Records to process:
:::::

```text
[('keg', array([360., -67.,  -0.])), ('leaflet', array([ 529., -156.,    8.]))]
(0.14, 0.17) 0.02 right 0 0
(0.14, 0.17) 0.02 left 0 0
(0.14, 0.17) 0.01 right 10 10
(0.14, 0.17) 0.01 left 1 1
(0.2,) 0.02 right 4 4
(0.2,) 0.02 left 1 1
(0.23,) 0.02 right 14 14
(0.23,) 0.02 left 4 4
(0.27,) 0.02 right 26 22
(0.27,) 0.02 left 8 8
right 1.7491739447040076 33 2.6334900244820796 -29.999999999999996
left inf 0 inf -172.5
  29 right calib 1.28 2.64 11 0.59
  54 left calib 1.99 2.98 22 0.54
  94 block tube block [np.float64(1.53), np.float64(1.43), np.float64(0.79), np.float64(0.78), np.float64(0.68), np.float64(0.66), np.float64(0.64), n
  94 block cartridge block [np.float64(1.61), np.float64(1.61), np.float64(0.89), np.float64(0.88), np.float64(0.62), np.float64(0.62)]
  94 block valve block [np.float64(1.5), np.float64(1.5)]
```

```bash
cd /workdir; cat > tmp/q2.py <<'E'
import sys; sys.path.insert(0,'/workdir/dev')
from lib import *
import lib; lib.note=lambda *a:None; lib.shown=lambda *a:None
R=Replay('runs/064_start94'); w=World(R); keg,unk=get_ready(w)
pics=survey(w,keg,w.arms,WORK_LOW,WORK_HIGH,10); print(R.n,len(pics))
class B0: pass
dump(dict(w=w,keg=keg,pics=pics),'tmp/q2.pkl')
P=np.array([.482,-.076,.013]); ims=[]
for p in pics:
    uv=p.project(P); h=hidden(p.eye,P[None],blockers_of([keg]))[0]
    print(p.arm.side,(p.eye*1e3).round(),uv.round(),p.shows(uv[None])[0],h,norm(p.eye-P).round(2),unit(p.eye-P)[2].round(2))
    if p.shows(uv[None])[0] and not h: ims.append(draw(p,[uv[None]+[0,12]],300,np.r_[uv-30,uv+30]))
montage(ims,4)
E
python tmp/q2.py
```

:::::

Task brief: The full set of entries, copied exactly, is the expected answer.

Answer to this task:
```text
[('keg', array([360., -67.,  -0.])), ('leaflet', array([ 529., -156.,    8.]))]
(0.14, 0.17) 0.02 right 0 0
(0.14, 0.17) 0.02 left 0 0
(0.14, 0.17) 0.01 right 10 10
(0.14, 0.17) 0.01 left 1 1
(0.2,) 0.02 right 4 4
(0.2,) 0.02 left 1 1
(0.23,) 0.02 right 14 14
(0.23,) 0.02 left 4 4
(0.27,) 0.02 right 26 22
(0.27,) 0.02 left 8 8
right 1.7491739447040076 33 2.6334900244820796 -29.999999999999996
left inf 0 inf -172.5
  29 right calib 1.28 2.64 11 0.59
  54 left calib 1.99 2.98 22 0.54
  94 block tube block [np.float64(1.53), np.float64(1.43), np.float64(0.79), np.float64(0.78), np.float64(0.68), np.float64(0.66), np.float64(0.64), n
  94 block cartridge block [np.float64(1.61), np.float64(1.61), np.float64(0.89), np.float64(0.88), np.float64(0.62), np.float64(0.62)]
  94 block valve block [np.float64(1.5), np.float64(1.5)]
```

```bash
cd /workdir; cat > tmp/q2.py <<'E'
import sys; sys.path.insert(0,'/workdir/dev')
from lib import *
import lib; lib.note=lambda *a:None; lib.shown=lambda *a:None
R=Replay('runs/064_start94'); w=World(R); keg,unk=get_ready(w)
pics=survey(w,keg,w.arms,WORK_LOW,WORK_HIGH,10); print(R.n,len(pics))
class B0: pass
dump(dict(w=w,keg=keg,pics=pics),'tmp/q2.pkl')
P=np.array([.482,-.076,.013]); ims=[]
for p in pics:
    uv=p.project(P); h=hidden(p.eye,P[None],blockers_of([keg]))[0]
    print(p.arm.side,(p.eye*1e3).round(),uv.round(),p.shows(uv[None])[0],h,norm(p.eye-P).round(2),unit(p.eye-P)[2].round(2))
    if p.shows(uv[None])[0] and not h: ims.append(draw(p,[uv[None]+[0,12]],300,np.r_[uv-30,uv+30]))
montage(ims,4)
E
python tmp/q2.py
```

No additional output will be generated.